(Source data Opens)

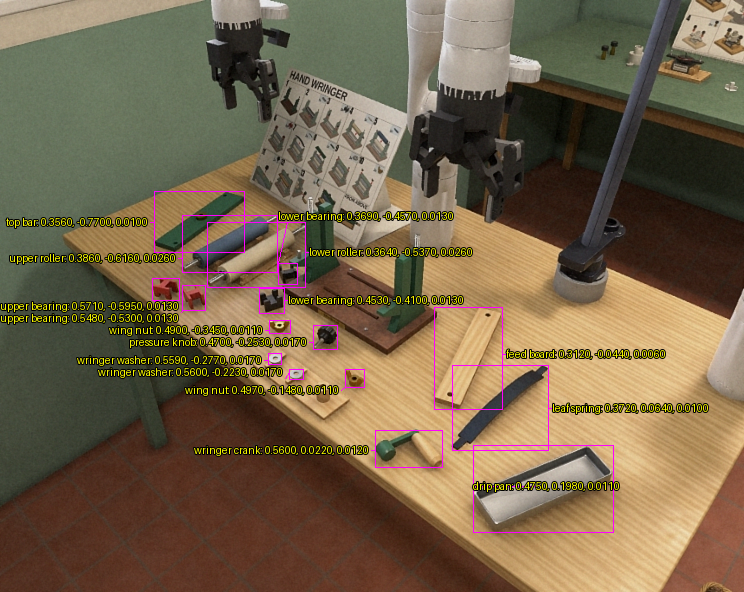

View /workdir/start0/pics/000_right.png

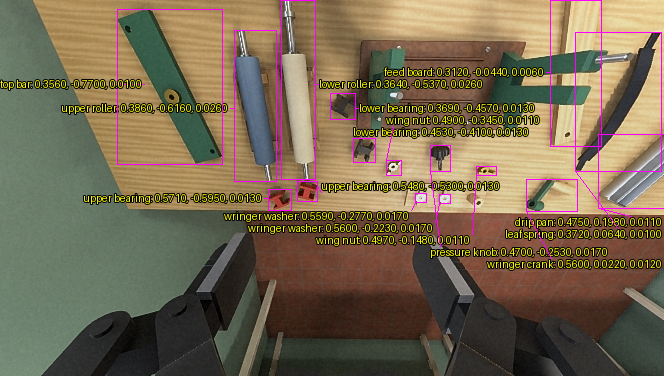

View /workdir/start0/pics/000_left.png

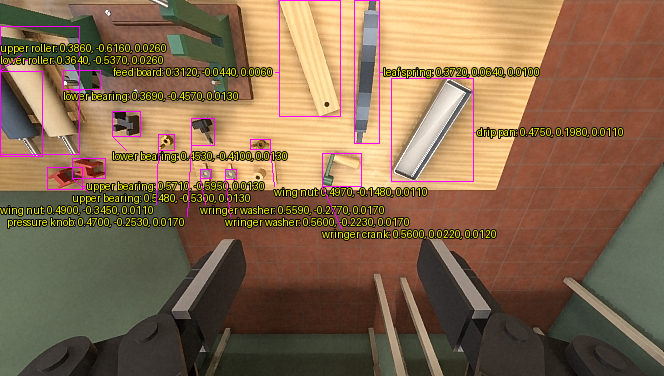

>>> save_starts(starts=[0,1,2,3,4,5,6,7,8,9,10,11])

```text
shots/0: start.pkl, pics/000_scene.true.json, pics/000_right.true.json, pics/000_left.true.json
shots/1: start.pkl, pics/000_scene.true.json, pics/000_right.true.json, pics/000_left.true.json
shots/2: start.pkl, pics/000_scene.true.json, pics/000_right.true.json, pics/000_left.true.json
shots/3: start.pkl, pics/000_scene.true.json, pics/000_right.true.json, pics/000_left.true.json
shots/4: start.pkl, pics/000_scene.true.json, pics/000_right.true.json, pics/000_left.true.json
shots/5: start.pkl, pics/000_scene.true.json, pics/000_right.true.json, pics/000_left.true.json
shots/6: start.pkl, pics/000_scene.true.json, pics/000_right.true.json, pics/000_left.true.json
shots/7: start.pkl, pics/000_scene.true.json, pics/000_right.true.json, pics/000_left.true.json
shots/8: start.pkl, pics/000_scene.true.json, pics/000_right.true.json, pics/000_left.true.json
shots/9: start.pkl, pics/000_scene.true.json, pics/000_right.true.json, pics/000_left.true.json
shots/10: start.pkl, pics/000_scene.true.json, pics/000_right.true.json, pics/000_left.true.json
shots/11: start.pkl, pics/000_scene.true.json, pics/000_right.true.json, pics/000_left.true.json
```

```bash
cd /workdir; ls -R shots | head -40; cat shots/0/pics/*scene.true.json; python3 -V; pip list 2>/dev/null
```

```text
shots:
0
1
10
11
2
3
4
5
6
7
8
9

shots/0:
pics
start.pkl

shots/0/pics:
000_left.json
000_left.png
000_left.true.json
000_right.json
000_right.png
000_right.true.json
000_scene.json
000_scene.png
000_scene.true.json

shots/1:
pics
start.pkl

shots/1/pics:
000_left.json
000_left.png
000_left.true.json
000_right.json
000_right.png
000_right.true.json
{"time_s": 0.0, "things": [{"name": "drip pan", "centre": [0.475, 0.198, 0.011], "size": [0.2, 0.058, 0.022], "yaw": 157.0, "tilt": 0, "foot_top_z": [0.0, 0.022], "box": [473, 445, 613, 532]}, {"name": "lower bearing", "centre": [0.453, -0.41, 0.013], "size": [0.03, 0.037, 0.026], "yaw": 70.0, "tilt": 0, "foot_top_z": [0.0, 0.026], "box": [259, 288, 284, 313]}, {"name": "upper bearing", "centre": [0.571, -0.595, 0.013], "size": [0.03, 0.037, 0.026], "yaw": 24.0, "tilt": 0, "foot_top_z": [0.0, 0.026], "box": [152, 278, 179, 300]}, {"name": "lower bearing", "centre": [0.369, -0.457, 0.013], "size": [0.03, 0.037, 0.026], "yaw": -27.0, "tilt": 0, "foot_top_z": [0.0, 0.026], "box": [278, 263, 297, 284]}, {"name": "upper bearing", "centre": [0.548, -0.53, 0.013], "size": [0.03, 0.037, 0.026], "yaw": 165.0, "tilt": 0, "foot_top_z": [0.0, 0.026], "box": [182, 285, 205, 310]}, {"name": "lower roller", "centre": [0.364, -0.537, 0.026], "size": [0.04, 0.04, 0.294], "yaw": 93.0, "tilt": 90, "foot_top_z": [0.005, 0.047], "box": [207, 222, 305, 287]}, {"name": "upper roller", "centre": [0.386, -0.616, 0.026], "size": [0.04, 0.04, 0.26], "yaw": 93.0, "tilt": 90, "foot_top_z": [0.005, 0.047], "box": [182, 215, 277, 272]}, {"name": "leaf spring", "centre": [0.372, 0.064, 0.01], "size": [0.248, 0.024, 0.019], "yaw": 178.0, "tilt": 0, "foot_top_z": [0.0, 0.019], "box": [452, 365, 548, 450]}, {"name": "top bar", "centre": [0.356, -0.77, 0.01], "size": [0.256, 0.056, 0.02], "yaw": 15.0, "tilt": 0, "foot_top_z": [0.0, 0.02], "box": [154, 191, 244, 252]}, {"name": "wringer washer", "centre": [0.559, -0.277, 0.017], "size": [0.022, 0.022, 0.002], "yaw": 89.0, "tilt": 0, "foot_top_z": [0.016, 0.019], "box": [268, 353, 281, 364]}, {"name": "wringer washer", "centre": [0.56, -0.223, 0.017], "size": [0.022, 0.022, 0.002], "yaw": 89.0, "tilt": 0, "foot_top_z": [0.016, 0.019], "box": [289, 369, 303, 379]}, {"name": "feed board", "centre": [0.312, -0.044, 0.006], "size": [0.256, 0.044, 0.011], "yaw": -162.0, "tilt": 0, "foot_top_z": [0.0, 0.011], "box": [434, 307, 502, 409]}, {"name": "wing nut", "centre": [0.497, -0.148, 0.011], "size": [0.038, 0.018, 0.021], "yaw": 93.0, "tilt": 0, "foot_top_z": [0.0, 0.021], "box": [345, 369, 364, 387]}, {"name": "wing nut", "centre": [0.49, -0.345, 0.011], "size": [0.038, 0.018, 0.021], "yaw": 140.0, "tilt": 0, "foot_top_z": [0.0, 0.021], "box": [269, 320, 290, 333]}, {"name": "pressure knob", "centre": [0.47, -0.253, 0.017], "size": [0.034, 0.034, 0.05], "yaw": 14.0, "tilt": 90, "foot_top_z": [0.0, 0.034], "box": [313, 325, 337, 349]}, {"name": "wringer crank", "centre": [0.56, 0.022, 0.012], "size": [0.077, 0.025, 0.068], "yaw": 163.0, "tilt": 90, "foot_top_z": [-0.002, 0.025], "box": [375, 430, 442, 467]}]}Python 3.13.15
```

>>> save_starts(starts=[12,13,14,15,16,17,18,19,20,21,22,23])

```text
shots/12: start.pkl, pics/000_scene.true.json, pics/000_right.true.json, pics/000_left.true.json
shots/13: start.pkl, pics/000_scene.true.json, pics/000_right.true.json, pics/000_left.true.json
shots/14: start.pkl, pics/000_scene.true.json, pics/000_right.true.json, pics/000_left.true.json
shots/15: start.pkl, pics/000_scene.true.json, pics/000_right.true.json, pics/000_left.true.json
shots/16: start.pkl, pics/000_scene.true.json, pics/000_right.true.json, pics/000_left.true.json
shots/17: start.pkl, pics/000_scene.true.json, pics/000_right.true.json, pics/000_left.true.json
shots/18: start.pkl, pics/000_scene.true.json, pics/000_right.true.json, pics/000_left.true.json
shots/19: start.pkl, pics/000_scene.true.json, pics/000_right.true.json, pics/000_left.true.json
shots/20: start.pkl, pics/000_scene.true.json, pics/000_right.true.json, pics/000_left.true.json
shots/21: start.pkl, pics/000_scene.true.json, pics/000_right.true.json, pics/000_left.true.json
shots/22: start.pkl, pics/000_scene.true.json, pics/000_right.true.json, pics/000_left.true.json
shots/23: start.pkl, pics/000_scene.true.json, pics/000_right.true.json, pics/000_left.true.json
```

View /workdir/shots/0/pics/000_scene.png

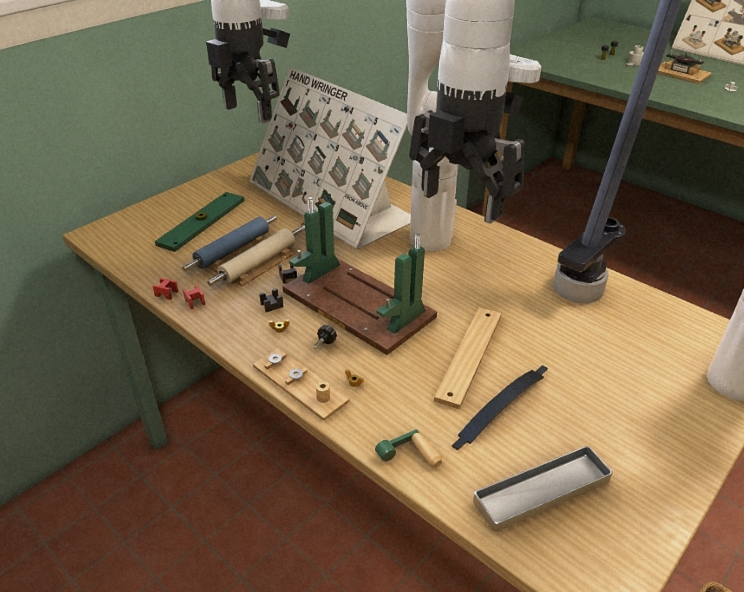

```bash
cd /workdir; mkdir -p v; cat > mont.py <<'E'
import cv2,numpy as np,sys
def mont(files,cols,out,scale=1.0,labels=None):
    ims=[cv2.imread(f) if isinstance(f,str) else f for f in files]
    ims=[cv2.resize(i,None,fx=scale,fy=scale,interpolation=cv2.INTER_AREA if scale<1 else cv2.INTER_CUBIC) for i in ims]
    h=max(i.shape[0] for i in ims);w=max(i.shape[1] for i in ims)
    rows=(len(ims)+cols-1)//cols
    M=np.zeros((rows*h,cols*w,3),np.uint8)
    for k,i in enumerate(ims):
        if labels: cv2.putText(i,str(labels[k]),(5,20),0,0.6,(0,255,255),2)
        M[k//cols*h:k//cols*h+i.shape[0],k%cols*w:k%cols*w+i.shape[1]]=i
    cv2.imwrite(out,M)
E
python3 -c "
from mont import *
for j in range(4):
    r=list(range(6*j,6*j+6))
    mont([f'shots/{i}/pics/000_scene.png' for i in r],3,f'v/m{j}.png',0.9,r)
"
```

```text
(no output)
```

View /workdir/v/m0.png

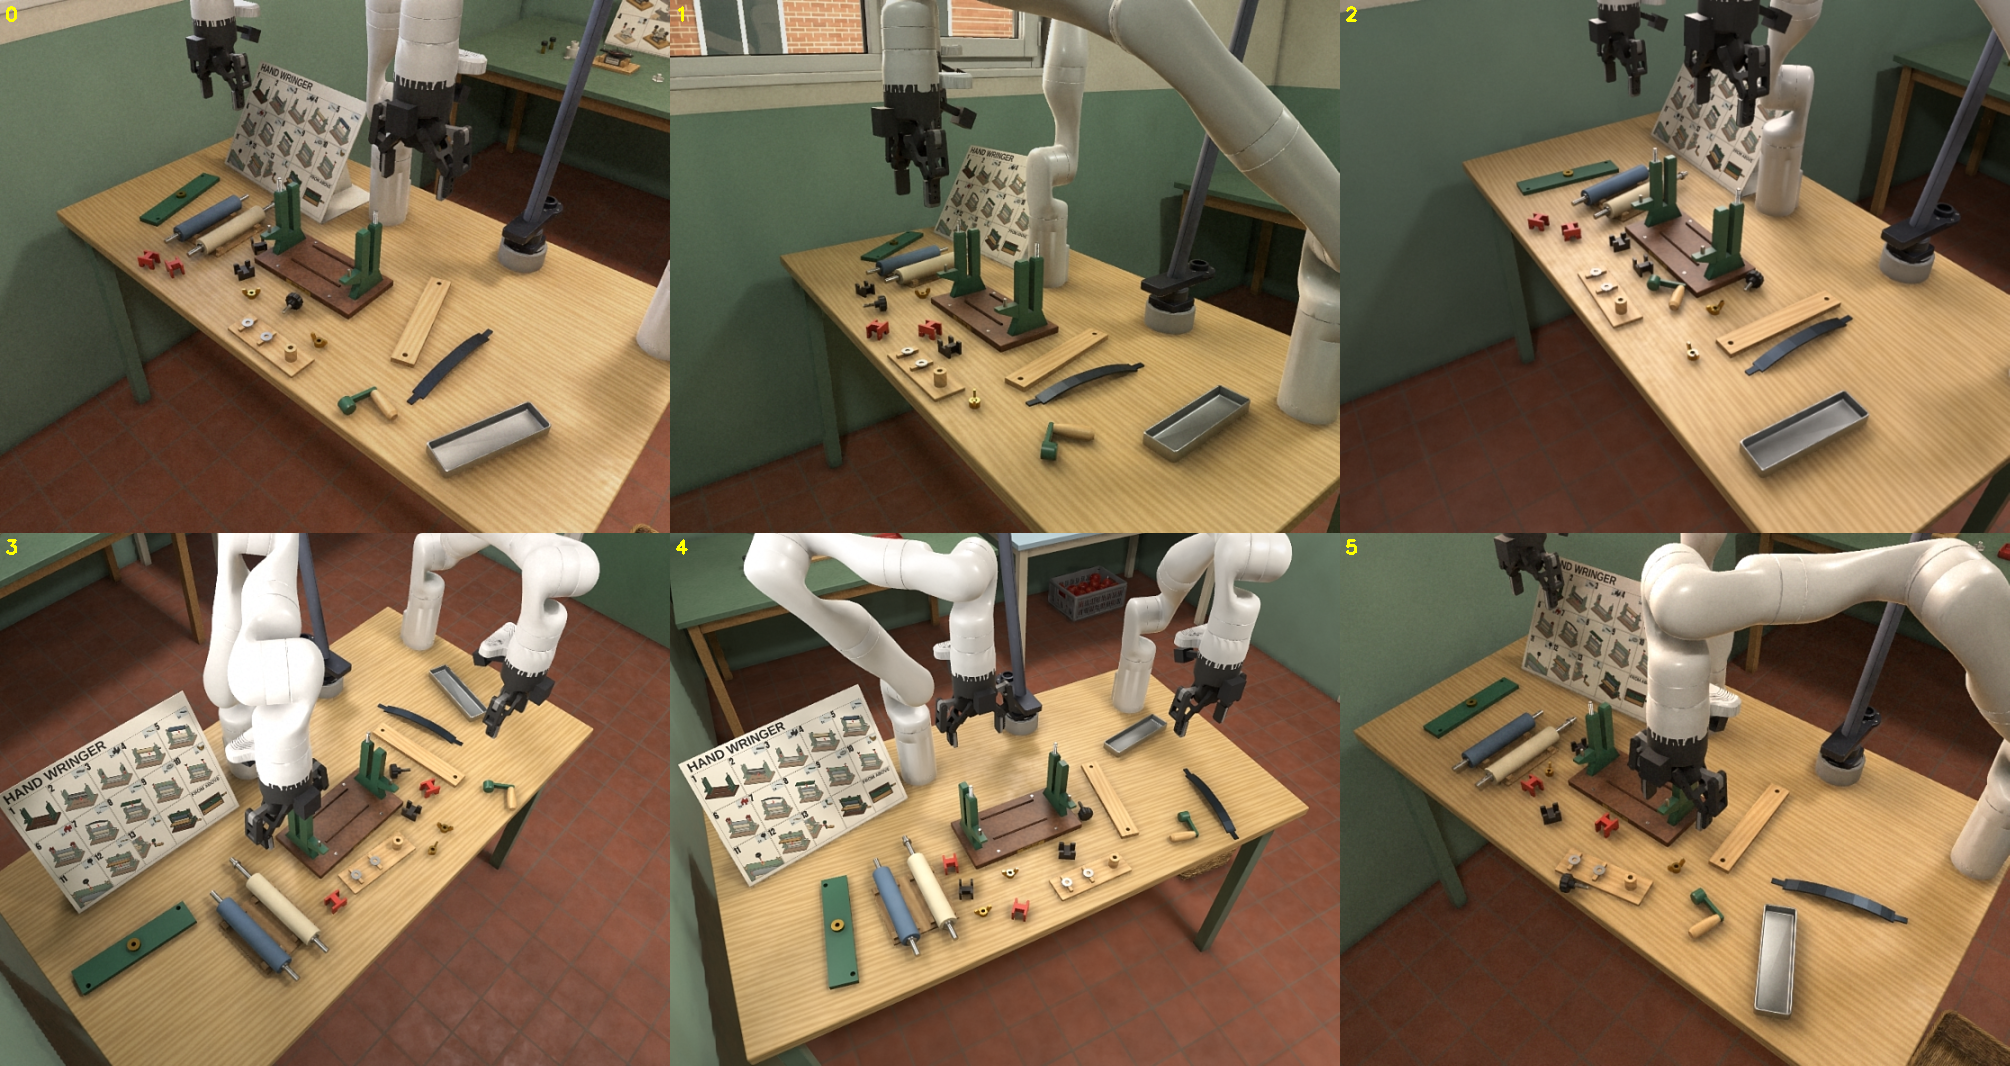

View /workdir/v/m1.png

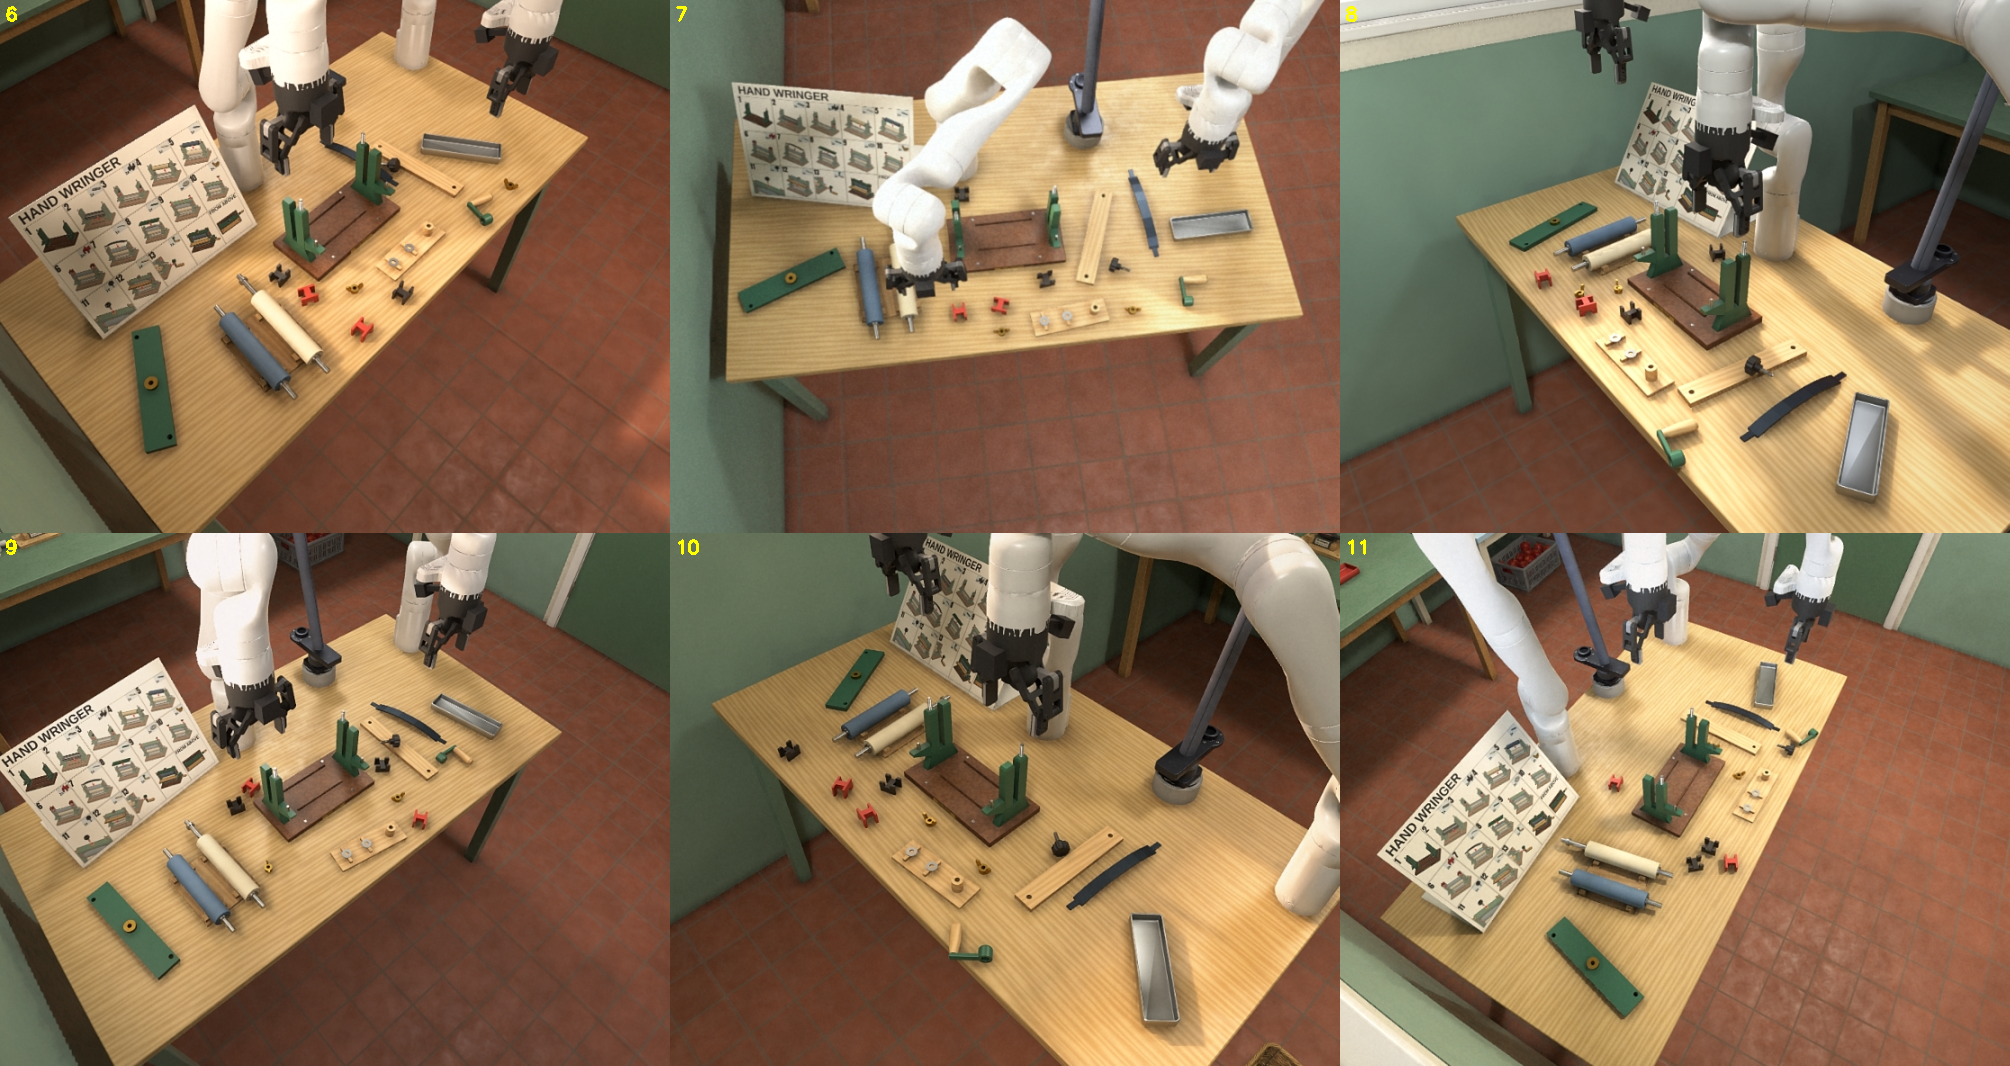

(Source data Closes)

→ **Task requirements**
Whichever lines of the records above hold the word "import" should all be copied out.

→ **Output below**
import cv2,numpy as np,sys
from mont import *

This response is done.